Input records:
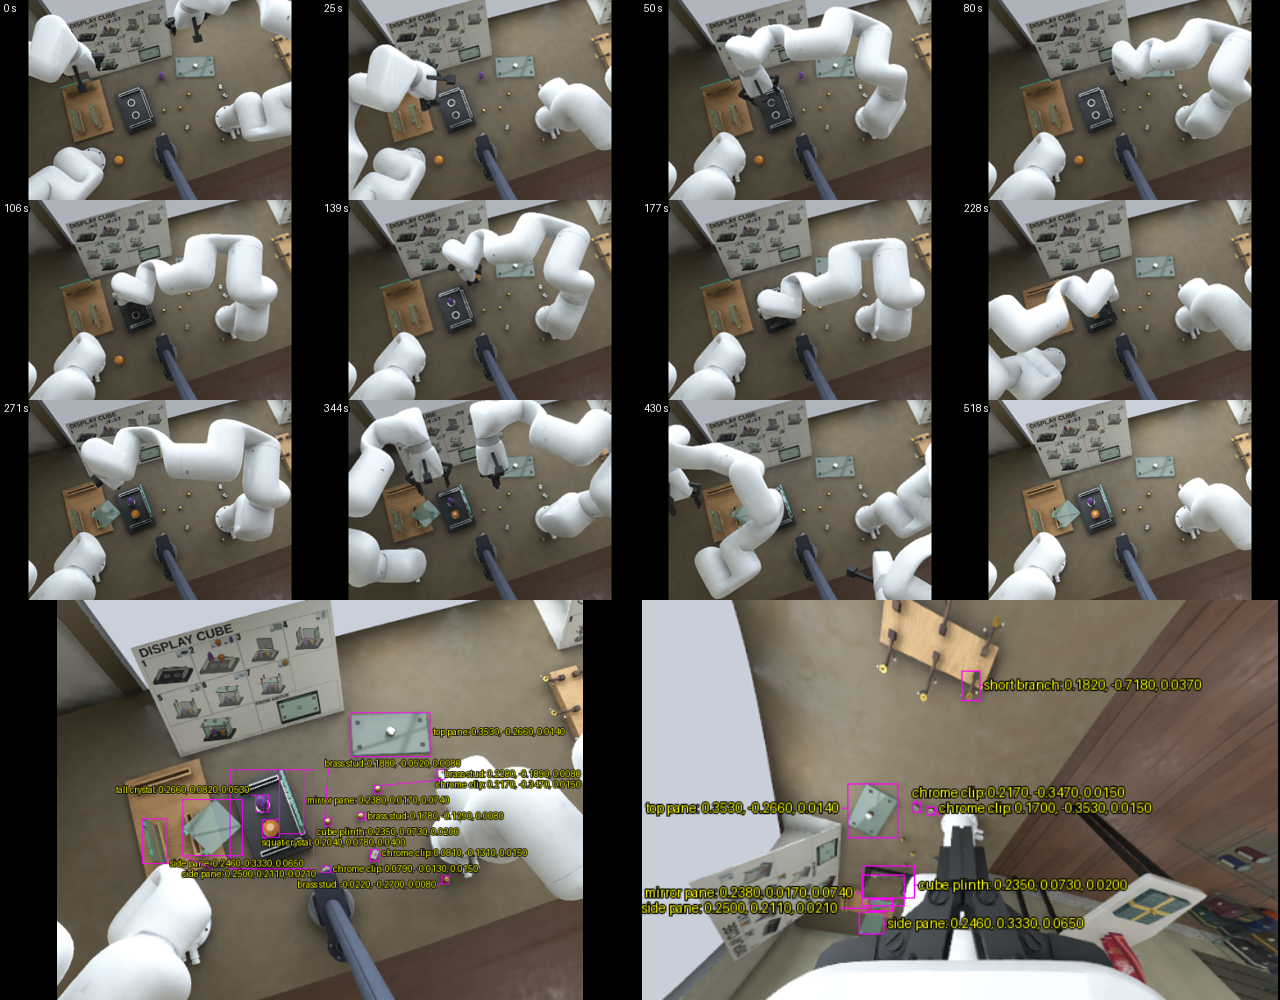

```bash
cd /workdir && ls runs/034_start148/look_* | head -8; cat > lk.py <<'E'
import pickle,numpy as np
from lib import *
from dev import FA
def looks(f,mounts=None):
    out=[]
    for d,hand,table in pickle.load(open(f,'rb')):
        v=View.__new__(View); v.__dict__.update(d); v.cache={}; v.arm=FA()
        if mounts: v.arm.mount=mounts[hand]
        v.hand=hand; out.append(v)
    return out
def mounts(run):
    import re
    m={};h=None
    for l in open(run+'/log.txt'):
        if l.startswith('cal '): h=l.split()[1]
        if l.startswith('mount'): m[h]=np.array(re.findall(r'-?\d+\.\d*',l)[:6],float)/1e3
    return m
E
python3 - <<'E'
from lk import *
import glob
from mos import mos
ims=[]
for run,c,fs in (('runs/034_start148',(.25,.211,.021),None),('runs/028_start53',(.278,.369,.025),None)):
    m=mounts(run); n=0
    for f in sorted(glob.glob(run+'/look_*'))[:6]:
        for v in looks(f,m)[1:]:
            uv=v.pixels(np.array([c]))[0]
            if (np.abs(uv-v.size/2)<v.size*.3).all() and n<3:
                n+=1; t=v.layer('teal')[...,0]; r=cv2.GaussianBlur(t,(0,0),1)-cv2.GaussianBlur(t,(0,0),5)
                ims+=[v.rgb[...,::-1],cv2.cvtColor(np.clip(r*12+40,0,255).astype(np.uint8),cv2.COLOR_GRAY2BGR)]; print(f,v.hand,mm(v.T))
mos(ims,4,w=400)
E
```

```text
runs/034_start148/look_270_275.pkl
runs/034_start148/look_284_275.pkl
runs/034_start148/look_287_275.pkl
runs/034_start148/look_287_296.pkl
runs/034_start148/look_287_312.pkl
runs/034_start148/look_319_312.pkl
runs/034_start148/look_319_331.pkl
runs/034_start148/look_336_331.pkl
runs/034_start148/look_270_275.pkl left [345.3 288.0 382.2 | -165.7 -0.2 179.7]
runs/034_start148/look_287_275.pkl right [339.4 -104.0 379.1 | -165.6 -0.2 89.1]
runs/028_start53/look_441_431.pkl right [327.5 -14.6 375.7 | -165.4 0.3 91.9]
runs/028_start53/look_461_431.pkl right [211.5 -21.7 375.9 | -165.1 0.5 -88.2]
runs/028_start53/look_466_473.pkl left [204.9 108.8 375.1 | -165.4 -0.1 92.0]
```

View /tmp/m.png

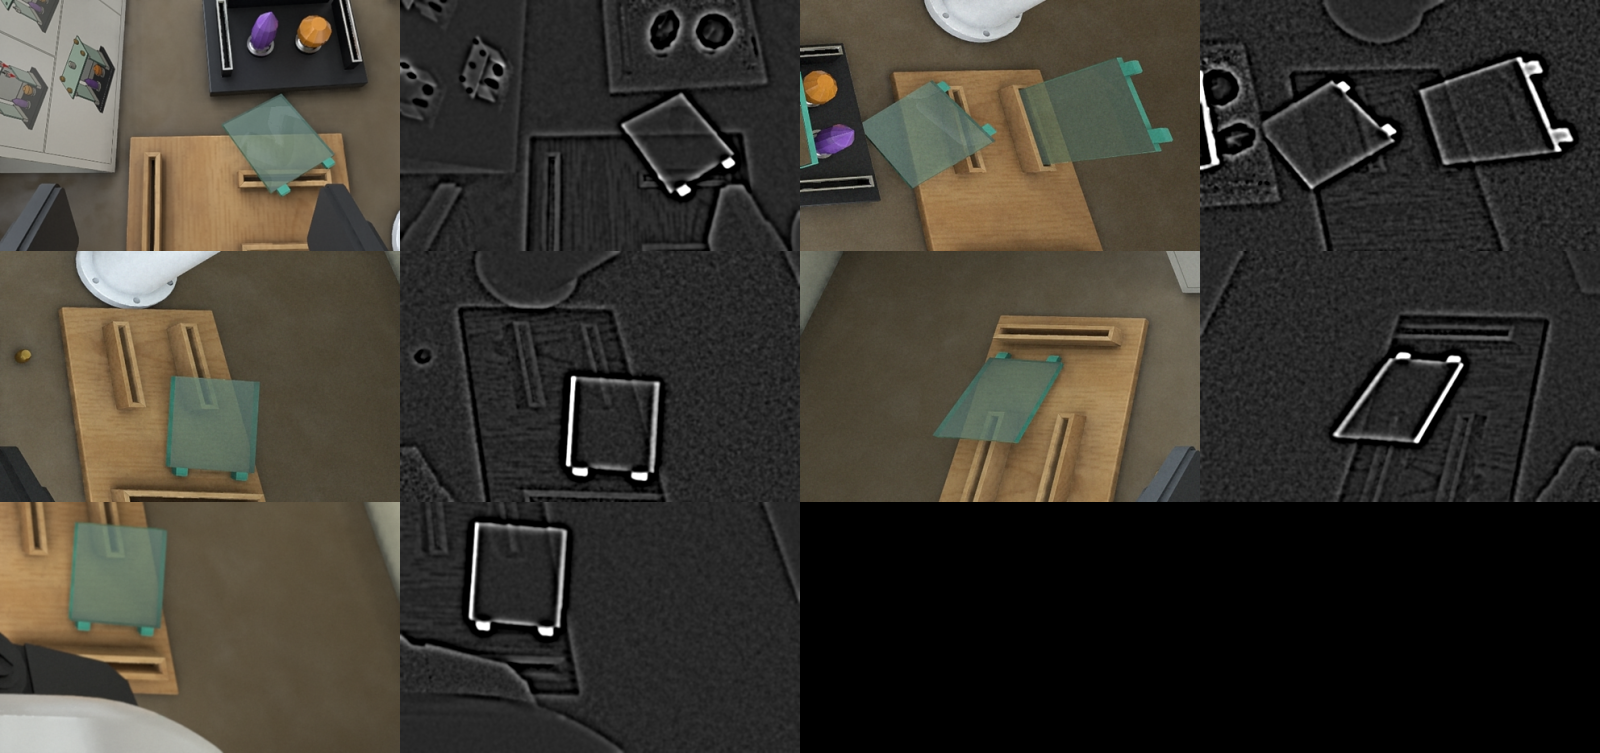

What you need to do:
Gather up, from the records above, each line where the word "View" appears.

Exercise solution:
        v=View.__new__(View); v.__dict__.update(d); v.cache={}; v.arm=FA()
View /tmp/m.png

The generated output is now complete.